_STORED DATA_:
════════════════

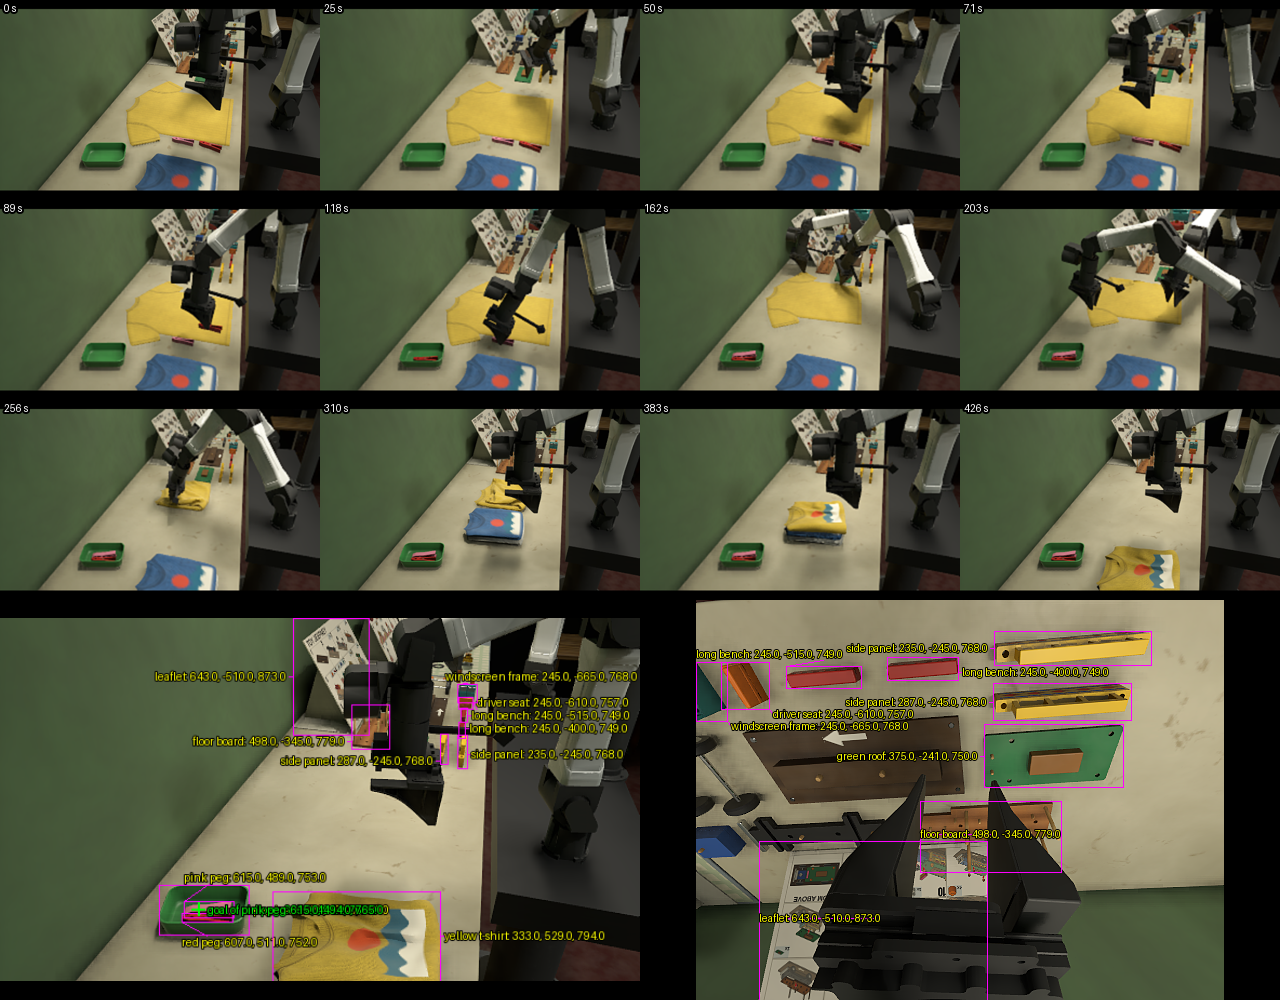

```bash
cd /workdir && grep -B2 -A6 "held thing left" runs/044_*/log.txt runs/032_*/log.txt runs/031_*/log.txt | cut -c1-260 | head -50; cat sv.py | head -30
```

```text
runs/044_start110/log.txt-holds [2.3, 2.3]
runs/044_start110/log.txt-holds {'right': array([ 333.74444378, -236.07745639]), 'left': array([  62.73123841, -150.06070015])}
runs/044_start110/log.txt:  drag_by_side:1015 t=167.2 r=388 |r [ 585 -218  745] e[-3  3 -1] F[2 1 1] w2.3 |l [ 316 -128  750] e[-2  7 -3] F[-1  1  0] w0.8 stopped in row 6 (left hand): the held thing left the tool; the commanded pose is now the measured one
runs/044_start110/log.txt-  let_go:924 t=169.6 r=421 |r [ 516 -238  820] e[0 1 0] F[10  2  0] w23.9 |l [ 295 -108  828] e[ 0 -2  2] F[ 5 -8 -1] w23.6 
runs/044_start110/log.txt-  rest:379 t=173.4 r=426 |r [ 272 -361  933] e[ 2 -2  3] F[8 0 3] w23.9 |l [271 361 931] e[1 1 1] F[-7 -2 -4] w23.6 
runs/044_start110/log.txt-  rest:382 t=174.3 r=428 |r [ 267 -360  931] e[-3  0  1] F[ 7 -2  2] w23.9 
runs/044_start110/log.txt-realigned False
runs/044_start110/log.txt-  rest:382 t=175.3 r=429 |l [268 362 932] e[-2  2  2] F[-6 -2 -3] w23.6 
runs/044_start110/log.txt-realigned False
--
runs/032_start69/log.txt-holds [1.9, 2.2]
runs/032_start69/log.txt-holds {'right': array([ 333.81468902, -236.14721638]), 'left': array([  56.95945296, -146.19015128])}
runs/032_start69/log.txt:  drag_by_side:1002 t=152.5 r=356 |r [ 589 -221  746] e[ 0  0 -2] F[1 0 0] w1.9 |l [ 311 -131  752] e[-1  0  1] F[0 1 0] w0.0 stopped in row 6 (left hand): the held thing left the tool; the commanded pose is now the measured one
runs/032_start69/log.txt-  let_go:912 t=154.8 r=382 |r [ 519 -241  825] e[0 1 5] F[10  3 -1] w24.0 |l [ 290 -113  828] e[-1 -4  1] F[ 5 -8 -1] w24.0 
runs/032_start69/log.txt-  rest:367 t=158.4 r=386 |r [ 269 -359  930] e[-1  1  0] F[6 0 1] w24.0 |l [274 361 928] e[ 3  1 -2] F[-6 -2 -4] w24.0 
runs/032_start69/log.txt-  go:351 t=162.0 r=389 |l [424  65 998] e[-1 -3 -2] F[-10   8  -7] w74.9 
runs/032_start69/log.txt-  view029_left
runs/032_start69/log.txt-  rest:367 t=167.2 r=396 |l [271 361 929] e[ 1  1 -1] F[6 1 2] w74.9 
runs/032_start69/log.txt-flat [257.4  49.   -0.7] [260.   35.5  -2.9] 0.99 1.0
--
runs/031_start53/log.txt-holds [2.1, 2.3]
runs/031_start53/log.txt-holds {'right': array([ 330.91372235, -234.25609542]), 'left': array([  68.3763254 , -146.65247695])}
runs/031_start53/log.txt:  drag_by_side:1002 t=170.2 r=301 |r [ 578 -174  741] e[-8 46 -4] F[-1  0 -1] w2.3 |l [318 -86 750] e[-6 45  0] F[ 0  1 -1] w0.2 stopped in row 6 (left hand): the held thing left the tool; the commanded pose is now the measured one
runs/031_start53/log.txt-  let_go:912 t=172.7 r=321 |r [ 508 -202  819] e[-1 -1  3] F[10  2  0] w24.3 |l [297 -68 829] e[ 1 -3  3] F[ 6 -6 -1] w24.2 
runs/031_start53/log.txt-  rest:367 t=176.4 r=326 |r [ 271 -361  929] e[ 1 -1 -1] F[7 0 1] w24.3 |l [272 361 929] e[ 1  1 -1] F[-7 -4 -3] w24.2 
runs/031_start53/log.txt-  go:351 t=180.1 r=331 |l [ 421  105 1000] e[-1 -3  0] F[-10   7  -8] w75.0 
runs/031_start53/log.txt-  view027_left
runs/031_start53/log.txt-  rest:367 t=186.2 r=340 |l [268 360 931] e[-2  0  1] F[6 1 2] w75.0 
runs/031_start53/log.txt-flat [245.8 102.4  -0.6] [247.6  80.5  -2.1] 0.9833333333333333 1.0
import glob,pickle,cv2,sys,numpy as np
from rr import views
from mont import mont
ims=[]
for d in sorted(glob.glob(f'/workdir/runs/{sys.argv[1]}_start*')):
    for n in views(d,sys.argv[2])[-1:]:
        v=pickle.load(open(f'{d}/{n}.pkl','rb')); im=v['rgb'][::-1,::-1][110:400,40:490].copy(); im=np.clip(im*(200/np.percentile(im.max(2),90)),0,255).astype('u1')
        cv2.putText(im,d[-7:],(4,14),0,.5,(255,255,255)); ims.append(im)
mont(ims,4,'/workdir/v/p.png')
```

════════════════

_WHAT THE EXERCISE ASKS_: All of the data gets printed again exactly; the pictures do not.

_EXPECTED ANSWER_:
```bash
cd /workdir && grep -B2 -A6 "held thing left" runs/044_*/log.txt runs/032_*/log.txt runs/031_*/log.txt | cut -c1-260 | head -50; cat sv.py | head -30
```

```text
runs/044_start110/log.txt-holds [2.3, 2.3]
runs/044_start110/log.txt-holds {'right': array([ 333.74444378, -236.07745639]), 'left': array([  62.73123841, -150.06070015])}
runs/044_start110/log.txt:  drag_by_side:1015 t=167.2 r=388 |r [ 585 -218  745] e[-3  3 -1] F[2 1 1] w2.3 |l [ 316 -128  750] e[-2  7 -3] F[-1  1  0] w0.8 stopped in row 6 (left hand): the held thing left the tool; the commanded pose is now the measured one
runs/044_start110/log.txt-  let_go:924 t=169.6 r=421 |r [ 516 -238  820] e[0 1 0] F[10  2  0] w23.9 |l [ 295 -108  828] e[ 0 -2  2] F[ 5 -8 -1] w23.6 
runs/044_start110/log.txt-  rest:379 t=173.4 r=426 |r [ 272 -361  933] e[ 2 -2  3] F[8 0 3] w23.9 |l [271 361 931] e[1 1 1] F[-7 -2 -4] w23.6 
runs/044_start110/log.txt-  rest:382 t=174.3 r=428 |r [ 267 -360  931] e[-3  0  1] F[ 7 -2  2] w23.9 
runs/044_start110/log.txt-realigned False
runs/044_start110/log.txt-  rest:382 t=175.3 r=429 |l [268 362 932] e[-2  2  2] F[-6 -2 -3] w23.6 
runs/044_start110/log.txt-realigned False
--
runs/032_start69/log.txt-holds [1.9, 2.2]
runs/032_start69/log.txt-holds {'right': array([ 333.81468902, -236.14721638]), 'left': array([  56.95945296, -146.19015128])}
runs/032_start69/log.txt:  drag_by_side:1002 t=152.5 r=356 |r [ 589 -221  746] e[ 0  0 -2] F[1 0 0] w1.9 |l [ 311 -131  752] e[-1  0  1] F[0 1 0] w0.0 stopped in row 6 (left hand): the held thing left the tool; the commanded pose is now the measured one
runs/032_start69/log.txt-  let_go:912 t=154.8 r=382 |r [ 519 -241  825] e[0 1 5] F[10  3 -1] w24.0 |l [ 290 -113  828] e[-1 -4  1] F[ 5 -8 -1] w24.0 
runs/032_start69/log.txt-  rest:367 t=158.4 r=386 |r [ 269 -359  930] e[-1  1  0] F[6 0 1] w24.0 |l [274 361 928] e[ 3  1 -2] F[-6 -2 -4] w24.0 
runs/032_start69/log.txt-  go:351 t=162.0 r=389 |l [424  65 998] e[-1 -3 -2] F[-10   8  -7] w74.9 
runs/032_start69/log.txt-  view029_left
runs/032_start69/log.txt-  rest:367 t=167.2 r=396 |l [271 361 929] e[ 1  1 -1] F[6 1 2] w74.9 
runs/032_start69/log.txt-flat [257.4  49.   -0.7] [260.   35.5  -2.9] 0.99 1.0
--
runs/031_start53/log.txt-holds [2.1, 2.3]
runs/031_start53/log.txt-holds {'right': array([ 330.91372235, -234.25609542]), 'left': array([  68.3763254 , -146.65247695])}
runs/031_start53/log.txt:  drag_by_side:1002 t=170.2 r=301 |r [ 578 -174  741] e[-8 46 -4] F[-1  0 -1] w2.3 |l [318 -86 750] e[-6 45  0] F[ 0  1 -1] w0.2 stopped in row 6 (left hand): the held thing left the tool; the commanded pose is now the measured one
runs/031_start53/log.txt-  let_go:912 t=172.7 r=321 |r [ 508 -202  819] e[-1 -1  3] F[10  2  0] w24.3 |l [297 -68 829] e[ 1 -3  3] F[ 6 -6 -1] w24.2 
runs/031_start53/log.txt-  rest:367 t=176.4 r=326 |r [ 271 -361  929] e[ 1 -1 -1] F[7 0 1] w24.3 |l [272 361 929] e[ 1  1 -1] F[-7 -4 -3] w24.2 
runs/031_start53/log.txt-  go:351 t=180.1 r=331 |l [ 421  105 1000] e[-1 -3  0] F[-10   7  -8] w75.0 
runs/031_start53/log.txt-  view027_left
runs/031_start53/log.txt-  rest:367 t=186.2 r=340 |l [268 360 931] e[-2  0  1] F[6 1 2] w75.0 
runs/031_start53/log.txt-flat [245.8 102.4  -0.6] [247.6  80.5  -2.1] 0.9833333333333333 1.0
import glob,pickle,cv2,sys,numpy as np
from rr import views
from mont import mont
ims=[]
for d in sorted(glob.glob(f'/workdir/runs/{sys.argv[1]}_start*')):
    for n in views(d,sys.argv[2])[-1:]:
        v=pickle.load(open(f'{d}/{n}.pkl','rb')); im=v['rgb'][::-1,::-1][110:400,40:490].copy(); im=np.clip(im*(200/np.percentile(im.max(2),90)),0,255).astype('u1')
        cv2.putText(im,d[-7:],(4,14),0,.5,(255,255,255)); ims.append(im)
mont(ims,4,'/workdir/v/p.png')
```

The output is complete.